9. Postnuptial agreement affirmed despite wife receiving less than 30% of quantified marital estate. Wife appealed the ruling of the trial court that the postnuptial agreement she entered into with husband was valid and enforceable, arguing it was both procedurally and substantively unconscionable. The Appellate Court upheld. Wife received 28% of the marital estate excluding the value of husband’s stock options. Wife argued the agreement was procedurally unconscionable because husband procured the agreement through oppressive and dishonest means by threatening her with custody litigation if she did not accept the terms, dictating how much any lawyer she consulted could make revisions, and bombarding her daily for almost two months to sign. The Appellate Court upheld the trial court’s finding that wife did not lack meaningful choice in signing the agreement due to the fact that she sought out legal advice but chose not to formally secure representation. There was no evidence before the court with respect to the value of the stock options so there was no basis for the Court to include them in the consideration of whether the agreement was unconscionable. The Court held that while the agreement favored husband, it could not conclude that enforcing it would be inconsistent with the interests of justice. Justice Hyman wrote a lengthy dissenting opinion. In re Marriage of Prill, 2021 IL App (1st) 200516.

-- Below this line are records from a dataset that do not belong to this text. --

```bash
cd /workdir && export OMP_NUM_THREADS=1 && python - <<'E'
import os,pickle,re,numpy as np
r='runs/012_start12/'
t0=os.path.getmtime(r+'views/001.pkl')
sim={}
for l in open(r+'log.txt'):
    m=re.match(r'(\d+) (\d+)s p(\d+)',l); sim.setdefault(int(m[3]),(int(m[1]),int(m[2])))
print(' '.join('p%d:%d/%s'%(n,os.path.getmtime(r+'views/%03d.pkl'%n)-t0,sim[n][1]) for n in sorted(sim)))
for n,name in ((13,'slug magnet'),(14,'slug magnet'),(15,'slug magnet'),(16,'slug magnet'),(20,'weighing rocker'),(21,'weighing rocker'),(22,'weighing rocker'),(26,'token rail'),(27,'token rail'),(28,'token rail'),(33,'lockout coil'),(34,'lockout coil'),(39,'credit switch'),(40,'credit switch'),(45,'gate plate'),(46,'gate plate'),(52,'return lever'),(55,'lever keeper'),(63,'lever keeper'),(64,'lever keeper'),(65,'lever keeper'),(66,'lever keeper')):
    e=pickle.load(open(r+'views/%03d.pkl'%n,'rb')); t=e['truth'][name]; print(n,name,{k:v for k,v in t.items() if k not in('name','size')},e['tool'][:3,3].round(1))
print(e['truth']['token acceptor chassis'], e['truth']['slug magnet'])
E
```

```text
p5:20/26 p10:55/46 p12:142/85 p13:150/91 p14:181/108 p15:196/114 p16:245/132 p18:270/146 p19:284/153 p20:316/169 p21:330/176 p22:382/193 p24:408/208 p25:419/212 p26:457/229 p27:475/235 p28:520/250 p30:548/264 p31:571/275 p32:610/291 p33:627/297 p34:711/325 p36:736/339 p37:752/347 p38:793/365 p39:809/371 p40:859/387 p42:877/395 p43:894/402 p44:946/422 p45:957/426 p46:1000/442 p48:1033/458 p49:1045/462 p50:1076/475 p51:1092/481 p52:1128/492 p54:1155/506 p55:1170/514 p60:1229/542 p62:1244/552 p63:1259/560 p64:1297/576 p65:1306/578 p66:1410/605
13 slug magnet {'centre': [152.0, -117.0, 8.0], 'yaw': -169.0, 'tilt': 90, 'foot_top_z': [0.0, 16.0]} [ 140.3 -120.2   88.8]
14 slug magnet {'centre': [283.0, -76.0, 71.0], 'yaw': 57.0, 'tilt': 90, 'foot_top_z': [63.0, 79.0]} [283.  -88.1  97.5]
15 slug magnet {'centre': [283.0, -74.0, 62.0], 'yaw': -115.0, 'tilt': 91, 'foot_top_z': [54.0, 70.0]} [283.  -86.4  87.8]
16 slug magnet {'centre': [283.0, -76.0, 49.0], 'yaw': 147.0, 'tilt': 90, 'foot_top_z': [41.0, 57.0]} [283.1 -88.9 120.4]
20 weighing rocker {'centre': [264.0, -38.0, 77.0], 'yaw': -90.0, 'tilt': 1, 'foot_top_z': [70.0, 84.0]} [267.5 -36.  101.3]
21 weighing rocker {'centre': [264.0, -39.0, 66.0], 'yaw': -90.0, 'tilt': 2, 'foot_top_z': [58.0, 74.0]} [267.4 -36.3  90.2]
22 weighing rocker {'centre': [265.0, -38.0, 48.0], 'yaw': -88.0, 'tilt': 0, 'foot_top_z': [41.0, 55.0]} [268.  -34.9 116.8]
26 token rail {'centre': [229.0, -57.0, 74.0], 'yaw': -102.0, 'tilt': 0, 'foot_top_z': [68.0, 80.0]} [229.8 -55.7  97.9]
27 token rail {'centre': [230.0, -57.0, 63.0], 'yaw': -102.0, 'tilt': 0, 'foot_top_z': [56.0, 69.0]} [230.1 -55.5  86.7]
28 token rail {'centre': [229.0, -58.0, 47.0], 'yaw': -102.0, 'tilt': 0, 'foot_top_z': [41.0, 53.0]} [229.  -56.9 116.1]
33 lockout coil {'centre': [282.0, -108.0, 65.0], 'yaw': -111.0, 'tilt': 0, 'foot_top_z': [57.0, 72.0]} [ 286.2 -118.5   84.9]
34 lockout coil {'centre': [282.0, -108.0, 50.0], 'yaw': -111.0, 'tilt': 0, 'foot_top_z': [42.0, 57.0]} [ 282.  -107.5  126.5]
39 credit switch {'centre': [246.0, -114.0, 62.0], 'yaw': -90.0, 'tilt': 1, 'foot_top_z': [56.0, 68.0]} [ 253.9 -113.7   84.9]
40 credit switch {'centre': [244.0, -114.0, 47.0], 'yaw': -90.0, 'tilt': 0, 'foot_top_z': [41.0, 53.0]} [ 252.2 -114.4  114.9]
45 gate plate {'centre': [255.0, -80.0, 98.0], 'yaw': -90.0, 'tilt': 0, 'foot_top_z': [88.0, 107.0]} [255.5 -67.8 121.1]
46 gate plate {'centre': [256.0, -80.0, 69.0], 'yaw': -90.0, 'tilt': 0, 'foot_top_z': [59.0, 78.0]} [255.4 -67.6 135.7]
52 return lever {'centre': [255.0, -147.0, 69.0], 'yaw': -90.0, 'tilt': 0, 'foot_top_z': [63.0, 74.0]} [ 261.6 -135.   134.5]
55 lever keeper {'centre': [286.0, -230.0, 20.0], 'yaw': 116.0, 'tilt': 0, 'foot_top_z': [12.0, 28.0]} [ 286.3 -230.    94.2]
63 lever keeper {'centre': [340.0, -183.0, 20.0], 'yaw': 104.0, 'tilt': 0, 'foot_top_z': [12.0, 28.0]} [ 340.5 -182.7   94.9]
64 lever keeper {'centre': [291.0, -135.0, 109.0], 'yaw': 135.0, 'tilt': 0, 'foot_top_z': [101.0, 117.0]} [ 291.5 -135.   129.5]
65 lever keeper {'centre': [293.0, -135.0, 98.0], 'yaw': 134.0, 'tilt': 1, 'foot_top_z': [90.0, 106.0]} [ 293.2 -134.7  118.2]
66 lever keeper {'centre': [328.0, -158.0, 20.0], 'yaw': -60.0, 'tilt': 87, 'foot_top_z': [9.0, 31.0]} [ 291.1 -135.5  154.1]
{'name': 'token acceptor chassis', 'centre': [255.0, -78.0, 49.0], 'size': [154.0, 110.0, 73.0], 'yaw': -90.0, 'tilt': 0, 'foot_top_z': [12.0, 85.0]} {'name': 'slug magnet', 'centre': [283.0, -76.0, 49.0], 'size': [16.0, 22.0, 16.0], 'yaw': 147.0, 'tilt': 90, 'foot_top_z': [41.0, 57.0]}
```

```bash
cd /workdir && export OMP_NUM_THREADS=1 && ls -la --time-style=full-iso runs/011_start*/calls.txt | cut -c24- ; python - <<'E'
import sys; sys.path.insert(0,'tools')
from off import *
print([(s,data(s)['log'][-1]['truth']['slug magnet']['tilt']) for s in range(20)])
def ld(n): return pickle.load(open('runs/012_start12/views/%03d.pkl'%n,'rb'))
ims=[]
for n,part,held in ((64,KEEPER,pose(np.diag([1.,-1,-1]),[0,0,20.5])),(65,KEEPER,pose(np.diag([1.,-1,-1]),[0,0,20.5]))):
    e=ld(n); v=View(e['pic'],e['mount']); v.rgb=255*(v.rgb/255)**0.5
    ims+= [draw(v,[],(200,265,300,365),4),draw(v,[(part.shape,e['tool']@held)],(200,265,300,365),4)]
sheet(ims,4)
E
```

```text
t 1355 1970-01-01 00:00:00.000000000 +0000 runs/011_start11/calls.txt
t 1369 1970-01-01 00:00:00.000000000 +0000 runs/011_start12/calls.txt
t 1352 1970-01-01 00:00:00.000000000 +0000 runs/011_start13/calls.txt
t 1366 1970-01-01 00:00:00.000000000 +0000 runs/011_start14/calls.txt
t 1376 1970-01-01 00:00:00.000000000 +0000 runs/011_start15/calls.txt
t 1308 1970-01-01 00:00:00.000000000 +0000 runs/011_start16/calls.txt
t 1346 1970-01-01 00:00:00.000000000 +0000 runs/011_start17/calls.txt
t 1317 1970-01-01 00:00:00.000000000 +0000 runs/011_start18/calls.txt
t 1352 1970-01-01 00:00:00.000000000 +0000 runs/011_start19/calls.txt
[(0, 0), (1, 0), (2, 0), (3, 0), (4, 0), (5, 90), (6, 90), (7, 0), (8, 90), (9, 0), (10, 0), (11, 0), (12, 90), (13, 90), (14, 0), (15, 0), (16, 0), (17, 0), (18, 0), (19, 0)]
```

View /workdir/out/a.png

In re Marriage of Prill, 2021 IL App (1st) 200516.pdf

10. Trial court instructed to consider whether husband waived attorney client privilege in a 2-1401 action. In a Section 2-1401 proceeding brought by wife pursuant to the allegation that husband fraudulently concealed assets during the divorce proceedings by not disclosing $350,000 in additional profits, the Appellate Court ordered the trial court to conduct an evidentiary hearing on whether the crime-fraud exception to the attorney-client privilege applied. Wife’s sole basis for the 2-1401 petition was an email between husband and his divorce counsel referencing the potential additional $350,000 in profits which she received by searching the contents of one of the parties’ children’s cell phones which was previously owned by husband. On remand, the Appellate Court directed the trial court to consider whether husband waived the privilege by giving his cell phone to the minor child which contained the alleged privileged communication. In re Marriage of Sinauer, 2021 IL App (3d) 190692.